L'expression "châtiments cruels et inhabituels" a été utilisée pour la première fois en 1789 dans la Déclaration des droits de l'Angleterre. En 1776, George Mason l'a ajoutée à la Déclaration des droits de la Virginie. En 1791, cette même interdiction est devenue la partie centrale du huitième amendement. Patrick Henry était parmi ceux qui soutenaient que l'interdiction des châtiments cruels et inhabituels devait faire partie de la Déclaration des droits. Sinon, le nouveau gouvernement fédéral pourrait recourir à la torture pour obtenir des aveux. La torture était encore utilisée à l'époque par l'Espagne, la France et l'Allemagne. Les États-Unis ne devraient pas suivre leur exemple. En raison de ces arguments, cette disposition a été ajoutée au huitième amendement. Très peu de gens contesteraient le fait que l'utilisation de la crémaillère, des vis à pouces ou de la potence sont des punitions cruelles et inhabituelles et violent clairement le huitième amendement. Mais au-delà de ce point, il devient controversé de savoir ce qui est et ce qui n'est pas une punition cruelle et inhabituelle.
Les peines cruelles et inhabituelles n'ont pas été clairement définies lors de l'adoption du huitième amendement. Mais il a fait l'objet de discussions. Le représentant Livermore a fait remarquer à la Chambre des représentants que la formulation était vague. Il a demandé : "Il est parfois nécessaire de pendre un homme, les méchants méritent souvent d'être fouettés, et peut-être d'avoir les oreilles coupées, mais allons-nous à l'avenir être empêchés d'infliger ces punitions parce qu'elles sont "cruelles" ? Mais malgré ses objections, le libellé vague a été laissé dans l'amendement.
En 1910, dans l'affaire Weems v. United States, la Cour suprême a admis que "ce qui constitue un châtiment cruel et inhabituel n'a pas été exactement décidé". La Cour suprême a commencé à utiliser le test des "normes de décence en évolution". Dans l'affaire Trop v Dulles (1958), la Cour a convenu que les "peines cruelles et inhabituelles" interdites devaient évoluer dans le temps en fonction des peines qui offensent le "sens évolutif de la décence" de la société. Très récemment, les tribunaux ont été réticents à conserver le terme "inhabituel" dans leurs interprétations judiciaires.

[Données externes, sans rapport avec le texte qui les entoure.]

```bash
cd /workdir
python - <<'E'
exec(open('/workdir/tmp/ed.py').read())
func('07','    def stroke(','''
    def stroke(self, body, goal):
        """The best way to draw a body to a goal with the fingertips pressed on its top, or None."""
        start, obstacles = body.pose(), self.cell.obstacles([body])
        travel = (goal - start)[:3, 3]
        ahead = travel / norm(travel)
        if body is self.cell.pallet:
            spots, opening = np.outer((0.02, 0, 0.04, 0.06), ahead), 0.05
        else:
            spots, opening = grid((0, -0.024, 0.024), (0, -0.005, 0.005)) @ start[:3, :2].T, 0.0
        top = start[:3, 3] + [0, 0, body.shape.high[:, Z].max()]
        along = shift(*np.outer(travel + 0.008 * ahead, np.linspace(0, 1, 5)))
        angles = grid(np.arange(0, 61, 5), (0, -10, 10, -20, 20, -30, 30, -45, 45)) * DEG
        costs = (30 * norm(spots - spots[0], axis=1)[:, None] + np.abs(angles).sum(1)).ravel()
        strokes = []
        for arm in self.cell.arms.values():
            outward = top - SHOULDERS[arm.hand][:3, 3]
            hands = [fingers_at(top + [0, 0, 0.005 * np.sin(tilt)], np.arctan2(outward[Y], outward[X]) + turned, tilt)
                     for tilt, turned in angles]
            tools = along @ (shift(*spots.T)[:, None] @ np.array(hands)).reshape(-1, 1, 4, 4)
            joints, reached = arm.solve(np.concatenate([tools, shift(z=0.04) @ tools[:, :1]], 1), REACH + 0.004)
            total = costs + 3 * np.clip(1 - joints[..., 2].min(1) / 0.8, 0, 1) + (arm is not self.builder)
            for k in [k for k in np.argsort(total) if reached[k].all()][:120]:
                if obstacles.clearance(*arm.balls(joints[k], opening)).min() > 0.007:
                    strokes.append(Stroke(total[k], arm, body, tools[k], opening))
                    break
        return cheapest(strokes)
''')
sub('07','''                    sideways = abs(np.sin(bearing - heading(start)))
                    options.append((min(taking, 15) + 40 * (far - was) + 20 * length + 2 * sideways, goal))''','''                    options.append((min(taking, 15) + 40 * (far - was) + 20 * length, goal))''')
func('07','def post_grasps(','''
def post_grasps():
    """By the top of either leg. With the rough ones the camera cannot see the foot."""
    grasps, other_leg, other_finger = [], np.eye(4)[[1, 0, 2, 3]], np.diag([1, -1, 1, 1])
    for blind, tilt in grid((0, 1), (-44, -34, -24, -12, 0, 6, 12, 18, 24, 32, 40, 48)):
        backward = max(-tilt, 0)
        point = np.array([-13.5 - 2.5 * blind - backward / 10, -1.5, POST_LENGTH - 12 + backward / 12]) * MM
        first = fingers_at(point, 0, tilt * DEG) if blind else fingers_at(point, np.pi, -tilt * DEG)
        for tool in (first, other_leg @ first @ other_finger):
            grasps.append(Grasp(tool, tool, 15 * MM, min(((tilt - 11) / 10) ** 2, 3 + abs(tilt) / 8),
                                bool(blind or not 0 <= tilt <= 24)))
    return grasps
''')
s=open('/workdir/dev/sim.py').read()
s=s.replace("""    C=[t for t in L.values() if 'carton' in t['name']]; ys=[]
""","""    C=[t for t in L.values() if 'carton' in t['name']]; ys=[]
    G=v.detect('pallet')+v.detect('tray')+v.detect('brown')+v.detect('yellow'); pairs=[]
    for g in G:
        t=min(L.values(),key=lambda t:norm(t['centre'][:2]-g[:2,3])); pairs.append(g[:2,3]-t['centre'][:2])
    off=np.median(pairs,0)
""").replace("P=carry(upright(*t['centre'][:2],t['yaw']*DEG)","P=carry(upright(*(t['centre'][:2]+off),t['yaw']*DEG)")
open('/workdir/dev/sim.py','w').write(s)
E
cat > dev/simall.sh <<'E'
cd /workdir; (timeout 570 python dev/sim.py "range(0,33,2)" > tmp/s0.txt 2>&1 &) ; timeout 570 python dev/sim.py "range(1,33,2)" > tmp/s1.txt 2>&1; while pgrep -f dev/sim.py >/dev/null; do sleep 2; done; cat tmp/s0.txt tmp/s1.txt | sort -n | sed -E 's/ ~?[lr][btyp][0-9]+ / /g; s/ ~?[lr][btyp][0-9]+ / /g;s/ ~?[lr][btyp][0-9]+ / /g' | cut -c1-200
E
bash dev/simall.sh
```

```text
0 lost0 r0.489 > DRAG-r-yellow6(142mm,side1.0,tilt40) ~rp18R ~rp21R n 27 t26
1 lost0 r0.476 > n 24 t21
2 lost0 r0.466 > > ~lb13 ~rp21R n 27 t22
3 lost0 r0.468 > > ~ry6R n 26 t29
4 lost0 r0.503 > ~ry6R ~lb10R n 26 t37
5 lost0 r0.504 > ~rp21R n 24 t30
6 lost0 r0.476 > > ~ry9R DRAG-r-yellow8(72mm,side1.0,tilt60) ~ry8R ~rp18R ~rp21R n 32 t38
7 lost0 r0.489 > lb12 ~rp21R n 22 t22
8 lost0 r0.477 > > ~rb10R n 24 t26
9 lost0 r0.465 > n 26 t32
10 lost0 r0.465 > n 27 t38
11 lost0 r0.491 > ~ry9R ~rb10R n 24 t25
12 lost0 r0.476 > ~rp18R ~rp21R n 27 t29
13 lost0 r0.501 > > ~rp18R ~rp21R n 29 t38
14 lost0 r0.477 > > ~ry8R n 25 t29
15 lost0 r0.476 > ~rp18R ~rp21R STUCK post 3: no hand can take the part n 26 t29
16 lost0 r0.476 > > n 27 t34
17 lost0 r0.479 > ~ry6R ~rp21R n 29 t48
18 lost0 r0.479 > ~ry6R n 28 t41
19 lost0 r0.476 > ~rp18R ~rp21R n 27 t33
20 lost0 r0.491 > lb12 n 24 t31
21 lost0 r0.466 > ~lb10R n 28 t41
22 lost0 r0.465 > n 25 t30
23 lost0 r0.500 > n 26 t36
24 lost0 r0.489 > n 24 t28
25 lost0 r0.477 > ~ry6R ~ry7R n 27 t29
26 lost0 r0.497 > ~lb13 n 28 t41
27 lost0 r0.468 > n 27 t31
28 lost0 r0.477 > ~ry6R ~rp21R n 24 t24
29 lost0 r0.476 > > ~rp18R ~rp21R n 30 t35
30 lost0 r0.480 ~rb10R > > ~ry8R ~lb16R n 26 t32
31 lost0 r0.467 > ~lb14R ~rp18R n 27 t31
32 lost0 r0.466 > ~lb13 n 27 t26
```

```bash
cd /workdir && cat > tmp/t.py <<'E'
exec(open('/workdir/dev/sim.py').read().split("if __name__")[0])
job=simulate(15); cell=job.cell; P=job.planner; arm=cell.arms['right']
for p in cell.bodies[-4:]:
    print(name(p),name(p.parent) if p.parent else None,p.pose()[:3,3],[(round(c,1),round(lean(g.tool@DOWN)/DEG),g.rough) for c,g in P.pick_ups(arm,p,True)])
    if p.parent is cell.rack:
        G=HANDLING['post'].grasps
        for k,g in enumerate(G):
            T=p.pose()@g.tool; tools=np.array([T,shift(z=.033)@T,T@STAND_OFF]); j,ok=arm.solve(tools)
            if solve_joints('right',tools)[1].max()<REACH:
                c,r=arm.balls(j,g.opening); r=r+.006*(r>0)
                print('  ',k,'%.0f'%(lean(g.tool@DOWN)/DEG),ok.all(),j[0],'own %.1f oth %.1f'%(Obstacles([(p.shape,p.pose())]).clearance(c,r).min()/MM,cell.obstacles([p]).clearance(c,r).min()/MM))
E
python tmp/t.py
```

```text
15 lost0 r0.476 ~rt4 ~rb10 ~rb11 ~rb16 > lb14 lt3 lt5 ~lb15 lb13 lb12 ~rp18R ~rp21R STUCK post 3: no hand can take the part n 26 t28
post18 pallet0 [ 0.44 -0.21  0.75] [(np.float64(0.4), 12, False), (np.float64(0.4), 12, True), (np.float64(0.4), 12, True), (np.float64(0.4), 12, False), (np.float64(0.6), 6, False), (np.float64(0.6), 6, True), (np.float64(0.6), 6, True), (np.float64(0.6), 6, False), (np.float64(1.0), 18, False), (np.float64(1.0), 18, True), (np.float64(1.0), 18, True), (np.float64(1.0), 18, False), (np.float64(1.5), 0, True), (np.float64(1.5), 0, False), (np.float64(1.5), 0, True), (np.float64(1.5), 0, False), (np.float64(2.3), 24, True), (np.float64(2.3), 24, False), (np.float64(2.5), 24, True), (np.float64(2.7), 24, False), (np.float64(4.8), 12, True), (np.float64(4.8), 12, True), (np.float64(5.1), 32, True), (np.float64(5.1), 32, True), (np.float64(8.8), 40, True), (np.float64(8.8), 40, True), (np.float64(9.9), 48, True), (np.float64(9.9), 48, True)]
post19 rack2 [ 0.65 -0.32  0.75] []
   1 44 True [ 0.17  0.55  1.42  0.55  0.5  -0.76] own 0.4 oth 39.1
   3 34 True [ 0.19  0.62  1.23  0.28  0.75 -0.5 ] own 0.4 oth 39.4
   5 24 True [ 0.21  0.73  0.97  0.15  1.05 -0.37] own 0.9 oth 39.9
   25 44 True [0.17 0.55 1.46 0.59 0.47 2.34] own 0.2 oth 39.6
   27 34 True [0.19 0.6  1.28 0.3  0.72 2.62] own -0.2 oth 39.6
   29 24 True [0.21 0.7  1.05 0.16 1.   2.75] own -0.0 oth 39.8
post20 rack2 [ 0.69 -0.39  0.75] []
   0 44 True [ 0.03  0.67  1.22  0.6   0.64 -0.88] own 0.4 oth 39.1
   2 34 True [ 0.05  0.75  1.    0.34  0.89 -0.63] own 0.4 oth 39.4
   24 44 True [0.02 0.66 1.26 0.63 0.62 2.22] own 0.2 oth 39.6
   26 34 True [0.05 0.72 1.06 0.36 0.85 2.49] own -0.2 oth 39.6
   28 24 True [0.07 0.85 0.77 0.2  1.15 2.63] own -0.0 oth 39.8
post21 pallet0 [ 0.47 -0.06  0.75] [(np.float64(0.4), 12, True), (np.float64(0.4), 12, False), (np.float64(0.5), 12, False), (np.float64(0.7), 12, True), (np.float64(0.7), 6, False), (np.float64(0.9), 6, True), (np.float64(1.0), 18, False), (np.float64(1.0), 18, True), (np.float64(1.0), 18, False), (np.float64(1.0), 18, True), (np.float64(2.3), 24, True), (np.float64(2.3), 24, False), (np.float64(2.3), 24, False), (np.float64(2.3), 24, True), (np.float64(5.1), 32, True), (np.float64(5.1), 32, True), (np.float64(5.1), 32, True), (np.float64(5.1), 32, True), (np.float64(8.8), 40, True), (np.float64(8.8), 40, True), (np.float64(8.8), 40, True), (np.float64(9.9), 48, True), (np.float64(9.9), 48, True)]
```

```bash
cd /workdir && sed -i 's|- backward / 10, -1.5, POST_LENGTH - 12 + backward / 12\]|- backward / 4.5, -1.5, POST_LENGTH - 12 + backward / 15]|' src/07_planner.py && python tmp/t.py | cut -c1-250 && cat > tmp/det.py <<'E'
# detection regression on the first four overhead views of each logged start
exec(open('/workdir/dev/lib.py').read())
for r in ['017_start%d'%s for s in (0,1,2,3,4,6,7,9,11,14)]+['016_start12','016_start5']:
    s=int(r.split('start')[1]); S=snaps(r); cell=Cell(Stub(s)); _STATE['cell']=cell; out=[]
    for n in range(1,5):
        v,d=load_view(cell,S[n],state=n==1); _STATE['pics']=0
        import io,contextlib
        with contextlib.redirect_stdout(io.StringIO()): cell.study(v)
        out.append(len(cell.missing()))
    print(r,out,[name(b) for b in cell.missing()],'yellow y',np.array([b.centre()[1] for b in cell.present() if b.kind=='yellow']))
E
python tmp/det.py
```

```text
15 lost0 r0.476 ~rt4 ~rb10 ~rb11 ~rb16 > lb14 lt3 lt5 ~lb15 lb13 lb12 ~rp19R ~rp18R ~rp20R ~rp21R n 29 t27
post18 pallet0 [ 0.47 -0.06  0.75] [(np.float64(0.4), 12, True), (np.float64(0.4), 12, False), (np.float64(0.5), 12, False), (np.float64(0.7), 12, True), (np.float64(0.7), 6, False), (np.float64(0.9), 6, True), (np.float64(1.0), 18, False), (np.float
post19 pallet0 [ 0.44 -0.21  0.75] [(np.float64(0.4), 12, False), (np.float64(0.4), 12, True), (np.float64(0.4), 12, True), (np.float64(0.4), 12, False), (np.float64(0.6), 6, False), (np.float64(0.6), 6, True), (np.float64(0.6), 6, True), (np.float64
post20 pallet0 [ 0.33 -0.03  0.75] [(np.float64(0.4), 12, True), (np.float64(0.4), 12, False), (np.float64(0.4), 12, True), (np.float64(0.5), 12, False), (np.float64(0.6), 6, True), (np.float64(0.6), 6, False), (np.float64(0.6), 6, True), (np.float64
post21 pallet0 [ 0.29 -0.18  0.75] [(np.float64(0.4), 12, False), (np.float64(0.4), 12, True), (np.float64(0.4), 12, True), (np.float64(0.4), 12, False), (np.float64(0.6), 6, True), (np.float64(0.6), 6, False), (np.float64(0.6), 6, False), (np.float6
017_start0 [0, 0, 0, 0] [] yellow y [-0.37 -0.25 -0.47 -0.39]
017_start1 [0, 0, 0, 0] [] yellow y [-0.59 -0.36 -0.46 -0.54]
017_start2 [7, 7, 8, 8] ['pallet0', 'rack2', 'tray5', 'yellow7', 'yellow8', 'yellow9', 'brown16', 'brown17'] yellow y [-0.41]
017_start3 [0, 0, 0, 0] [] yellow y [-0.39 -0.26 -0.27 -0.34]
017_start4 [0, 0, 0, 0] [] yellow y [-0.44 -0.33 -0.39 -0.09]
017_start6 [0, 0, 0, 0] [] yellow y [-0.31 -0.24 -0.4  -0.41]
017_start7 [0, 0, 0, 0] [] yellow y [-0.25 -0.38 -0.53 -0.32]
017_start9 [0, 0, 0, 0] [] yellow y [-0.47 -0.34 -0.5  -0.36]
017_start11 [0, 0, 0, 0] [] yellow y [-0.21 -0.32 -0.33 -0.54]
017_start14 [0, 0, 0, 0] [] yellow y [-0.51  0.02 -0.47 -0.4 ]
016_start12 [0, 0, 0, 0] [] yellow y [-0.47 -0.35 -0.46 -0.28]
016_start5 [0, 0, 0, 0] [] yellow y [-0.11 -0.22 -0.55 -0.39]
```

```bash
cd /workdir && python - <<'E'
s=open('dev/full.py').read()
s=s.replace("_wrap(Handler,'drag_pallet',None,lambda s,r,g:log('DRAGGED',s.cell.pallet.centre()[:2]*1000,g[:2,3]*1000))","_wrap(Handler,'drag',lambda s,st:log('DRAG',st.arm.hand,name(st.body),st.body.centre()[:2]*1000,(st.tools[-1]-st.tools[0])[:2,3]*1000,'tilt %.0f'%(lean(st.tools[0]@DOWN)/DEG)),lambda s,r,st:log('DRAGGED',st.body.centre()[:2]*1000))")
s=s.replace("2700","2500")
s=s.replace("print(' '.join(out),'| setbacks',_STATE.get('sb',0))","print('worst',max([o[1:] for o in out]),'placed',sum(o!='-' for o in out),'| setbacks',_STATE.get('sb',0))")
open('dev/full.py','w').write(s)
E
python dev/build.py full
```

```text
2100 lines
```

Les initialistes estiment que l'évaluation du caractère cruel et inhabituel d'une punition relève toujours du test des normes en évolution et de l'opinion publique. Dans l'affaire Coker contre la Géorgie (1977), la Cour suprême a jugé que la peine de mort est inconstitutionnelle pour les personnes condamnées pour viol. Cette décision se fondait en grande partie sur le fait qu'un seul des 50 États avait recours à cette peine. Même à cette époque, les jurys de cet État ne l'utilisaient pas très souvent.
Le waterboarding est considéré comme une torture depuis l'Inquisition espagnole. Les soldats américains qui ont été surpris en train de pratiquer le waterboarding aux Philippines en 1901, ou pendant la guerre du Vietnam, en 1968, ont été jugés. Les États-Unis n'ont pas manqué de qualifier cette pratique de torture lorsqu'elle a été pratiquée par d'autres gouvernements. L'administration Bush a maintenu qu'elle n'était pas liée par le test constitutionnel en dehors des États-Unis. Le juge Antonin Scalia avait déclaré dans une interview à la BBC qu'il ne voyait rien dans la constitution qui interdisait la torture des détenus. Pas quand il s'agit d'obtenir des informations. Il a cependant déclaré qu'il serait inconstitutionnel si elle était infligée à titre de punition. Lors de son investiture en 2009, le président américain Barack Obama s'est engagé à mettre fin aux "techniques d'interrogatoire renforcées" de la CIA et à fermer Guantánamo par des décrets.